Examining the map, she realized how ridiculously unhelpful it was. Firstly, the city was very crowded, and the tall buildings leaned in on the streets like stuffy bureaucrats. That plus the amount of smog in the air made it next to impossible to even judge direction by the sun. Wilhelmina shook her head in frustration. What good was a map if you couldn't tell North from South? She turned the map around a few times and then craned her neck in search of a street sign. Her hat teetered dangerously on her head, but the small squeak of distress that came from inside it was completely lost in the din of the traffic. All she could see, though, were a couple of lonely-looking poles -- apparently the nearby signs had all been stolen.

"Honestly!" she complained. "Civilization, they say? Ha!" She scanned the sky again and decided that the hazy circle of light behind the smog had to be the sun, however pitiful it appeared. "Alright... it's still morning, so that'll be East." She aligned her map in accordance and stepped back into the street, vowing to give anyone else who spat on the ground near her a smart whack with her walking stick.

She hadn't even gotten to the corner when she felt a tap on her arm. Turning about (and looking slightly downward) she saw that it was the Dwarf. "Oh, hello," she said. "Where did you come from?"

"I've been shouting your name, but you didn't hear," he said. "Do you know where everyone is?"

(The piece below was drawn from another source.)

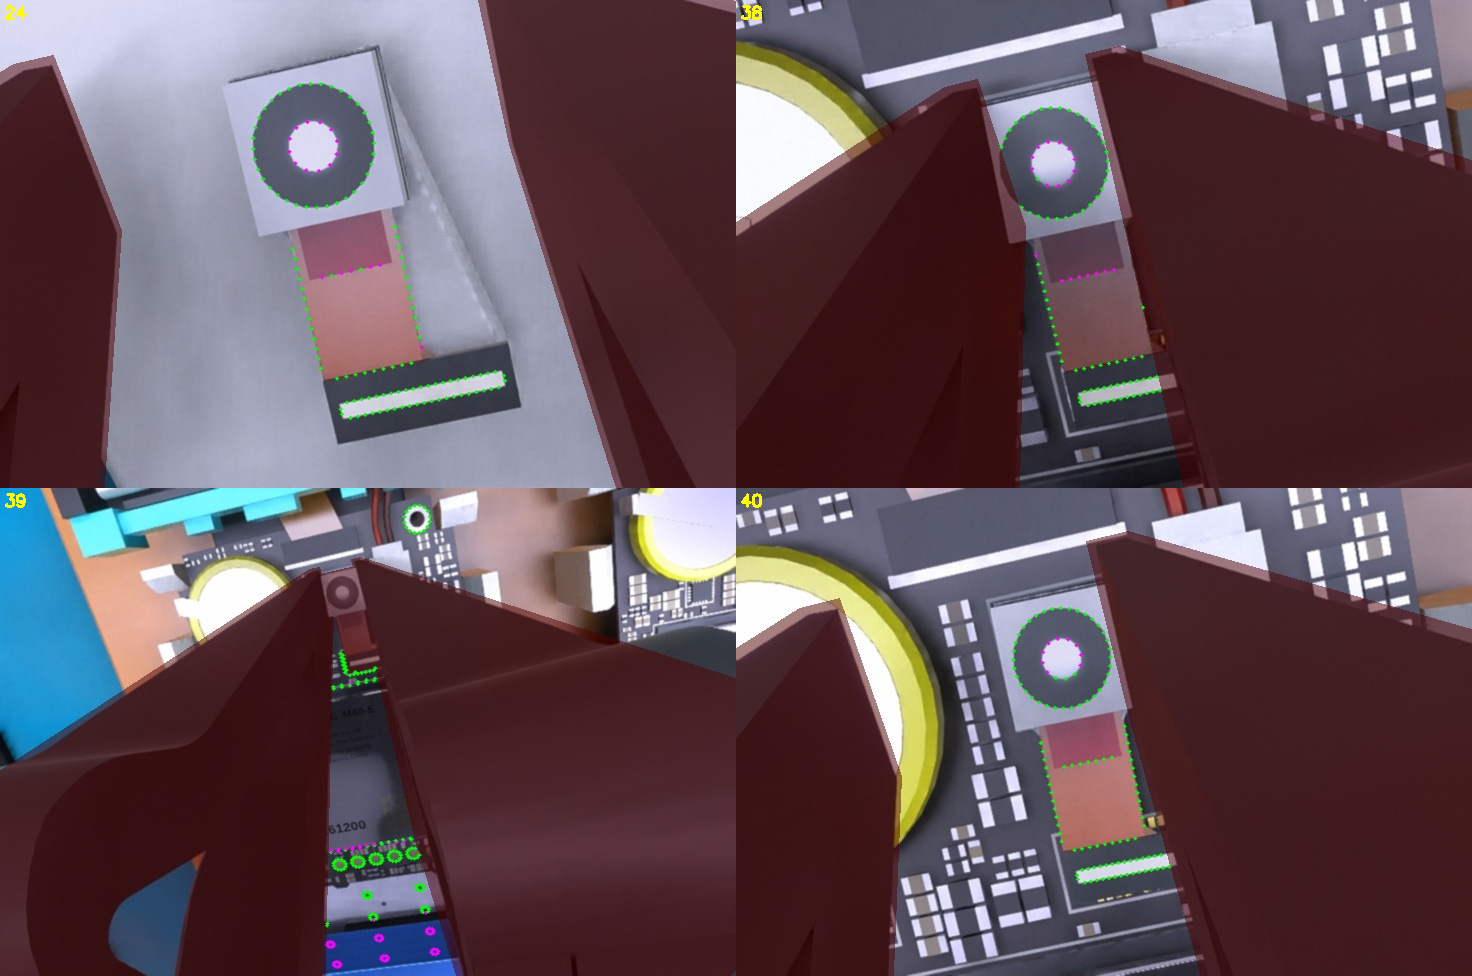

"No," Wilhelmina told him. "But no matter. I didn't like the look of the others very much. That Panakeia's nothing but a scamming charlatan. And that man looked too mopey, like one of those emo kids... what was his name? Waldo, or something like that..."

The dwarf was about to reply, but they were both distracted by the sheer garishness of the yellow van that pulled up next to them. Blimmin' Barblecashing Corpulation? What in Middle-earth was that?

Before she knew what was happening, a man was shoving an ice-cream-cone-shaped object in her face and asking for her name. "Wilhelmina Brochenbach," she said with some confusion. "What's it to you?"

"You're on our show," the man hissed, showing off his bad teeth.

"A show? I don't have time to be on any kind of reality show! I have somewhere to be!"

"Of course you've got somewhere to be -- on top! You're going to be a star," enthused the host.

"You get away from me, and take that stupid thing out of my face," she ordered in what she hoped was a menacing tone.

"Sorry, deary, but we've a contract from the guv'ment saying that we have the right to film you." He held up a piece of paper which bore the seal of none but Anakron himself. Wilhelmina made a mental note to give him a piece of her mind when next she saw him. But as the man led her away, she began to wonder if that would even happen.